Ein Mann wollte vergangenen Juli mit seiner Familie die USA bereisen. Dazu buchte er bei Swiss Hin- und Rückflüge von der Schweiz nach Los Angeles für vier Personen. Ende Mai habe die Familie die Reise jedoch «aus persönlichen Gründen» absagen müssen, wie der «Beobachter» schreibt.
Das Problem: Die Tickets waren nicht mehr rückerstattbar, eine Umbuchung dafür noch möglich. Dies hätte 115 Franken pro Flug plus die Differenz der Flugpreise gekostet, wie es weiter heisst. «Besser, als 6700 Franken zu verlieren», habe sich der Familienvater gedacht und sich an die Arbeit gemacht. Er habe dann zum Telefon gegriffen, sei bei der Swiss jedoch immer wieder in der Warteschleife gelandet.
Verhängnisvoller Klick auf einen Button
Laut eigener Aussage habe der Mann die Plätze für andere Passagiere freigeben wollen, als er auf der Website über den Button «refund request» gestolpert sei. «Ich dachte, durch den Klick starte ich eine harmlose Anfrage», so der Mann. Im Monat darauf habe Funkstille geherrscht.

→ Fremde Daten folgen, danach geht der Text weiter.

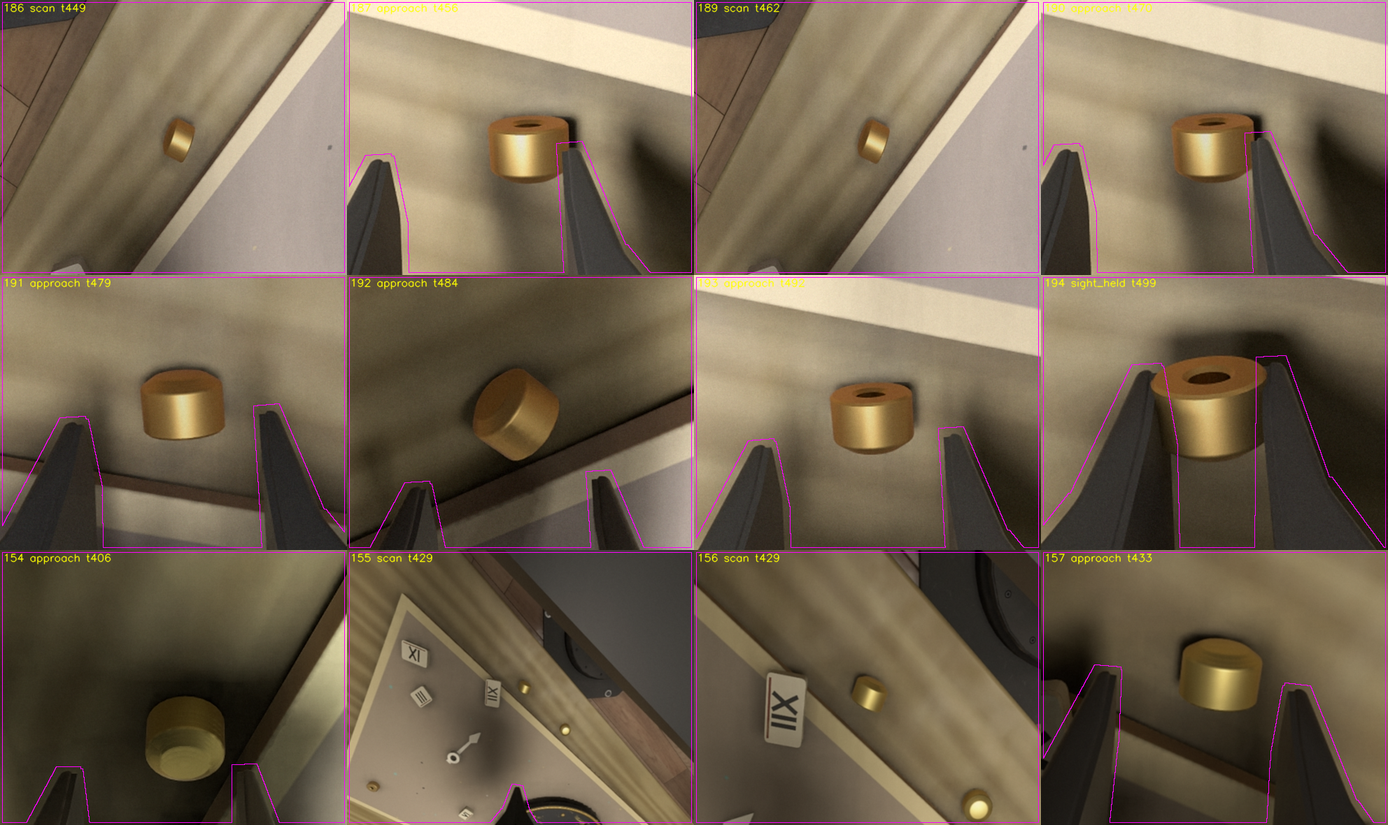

Am 4. Juli sei dann ein automatisches E-Mail eingegangen. Dort sei ihm mitgeteilt worden, dass 223.60 Franken rückerstattet werden. Beim Betrag habe es sich jedoch um die Flughafentaxen gehandelt. Angesichts der Gesamtsumme von 6700 Franken ein Tropfen auf den heissen Stein.
Klick storniert die Flüge
Der Mann habe sich sofort beim Swiss-Kundendienst gemeldet. Dieser habe erst drei Wochen später geantwortet. Durch den Klick habe der Familienvater die Flüge storniert. Eine Erstattung oder Umbuchung sei nun nicht mehr möglich.
Der Swiss-Kunde habe sich über Wochen weiter gewehrt, jedoch stets die gleiche Antwort erhalten. Er habe bei der Stornierung «den Bedingungen zugestimmt». Auch der Ombudsmann der Reisebranche äussert sich in die gleiche Richtung. Der Mann habe durch das Freigeben der Plätze «den Lauf der Dinge» in Gang gesetzt. An dieser Situation könne man nichts mehr ändern.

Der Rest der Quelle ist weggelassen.